We took out low-key tour around the farm today. We did see antelope, zebra and giraffes, but since we'd been on real safaris, it was pretty lame. The girls were even pretty bored on the ride. Our breakfast and lunch were very Germanic and Marike ate with us, but the girls didn't even very well. Darren decided to take the thirty minute drive to the closest convenience store to make sure we had plenty of snacks to cover us between meals. We spent the afternoon around the lodge and both girls took a two-hour nap—it's so great that they're having a chance to catch up on their sleep. No matter how late they go to bed, they wake up around 6:30, so they definitely have some sleep to catch up on.

05.09.2006

Etosha:Day 3

This was a really cool day. We went to see the Himba people. What made it cool is that we got to see them and how they live in a very natural environment-not at all touristy. I'm sure that it's not going to be so pure if we come back in three to five years. The Himba people are so amazing. No running water or electricity. Each day they put plants, butterfat and ground red ochre on them for beauty, and to keep the bugs away. The women put mud in their hair and change it every three months. The women sit on a smoke pot for an hour each day to clean themselves since they don't have running water. They shave the heads of the kids to tell various stories (e.g. one braid in the center means that it's a child of a single parent in a society of arranged marriages). Cattle are really important to the Himba people and it's a reflection of their wealth. We met mostly the women and children since the older girls and boys go off to tend the cattle with the men. Even the young kids around the camp were very competent at herding the goats into the pens—it's a skill they teach them from an early age. Our girls were pretty freaked out initially and didn't want to be touched (because they were so "dirty" with the red ochre all over them), but a Himba baby (about one-year old) came up to them and broke the ice. We got to go into the chief's hut and see how they live. The chief wasn't there because he went with approximately twenty people to a funeral in the north a couple of weeks ago and apparently several of the kids caught malaria, so they're too sick to come back. The kids finally loosened up at the end of the visit when one of the kids wanted them to play "ball" with them with a round fruit. Dominique played with them and Annette watched. The Himba kids then took our kids by the hand to explore the camp. It was so cool to see our kids having fun and playing with kids in loin clothes. What an amazing experience. All the kids of the village walked us out to the car, holding the kid's hands, and they learned out to say "Goodbye" in English. We spent the afternoon by the lodge. I bought a Himba bracelet to remember the butterfat smell.
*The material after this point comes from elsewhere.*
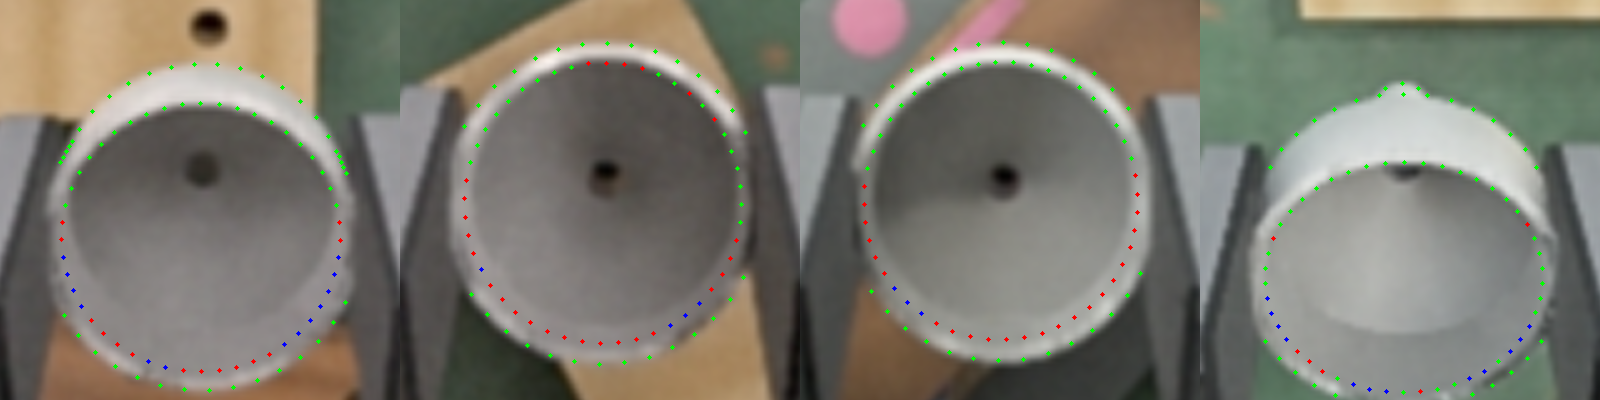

Here are a few interesting facts about the Himbas:

  • They are semi-nomadic-they have different summer and winter villages.
  • They exist with very little water.
  • Men can have several wives. Marriages are arranged at birth and occur around 16-17.
  • Kids going to school are rapidly becoming westernized.
himba-mother
himba-lady
himba-smokepot
himba-horn
himba-catch

05.10.2006

Etosha to Windhoek

This was a long day. We left early because we had a five and a half hour trip to Windhoek. The drive itself was fine but we got to town around 2:00 pm and had a long afternoon. The pool was cold and pretty dirty (true for almost every pool that we've seen in South Africa and Namibia—what's that all about?), so we couldn't go in. We tried to play outside but the mosquitoes found us... I'm looking forward to fewer mosquitos in Australia (hopefully). We played inside for the rest of the afternoon, but that was really engaged playing.. I couldn't let them watch anymore TV since they'd watched it on the whole drive. We went to a beer garden for dinner. It was actually very good food but I'm happy to leaving German food. Darren and I never like staying in cities and Windhoek was not different-everything was behind bars, gates and fences. I don't understand why people want to live like this. I'm looking forward to moving on to Mauritius and seeing some familiar faces tomorrow.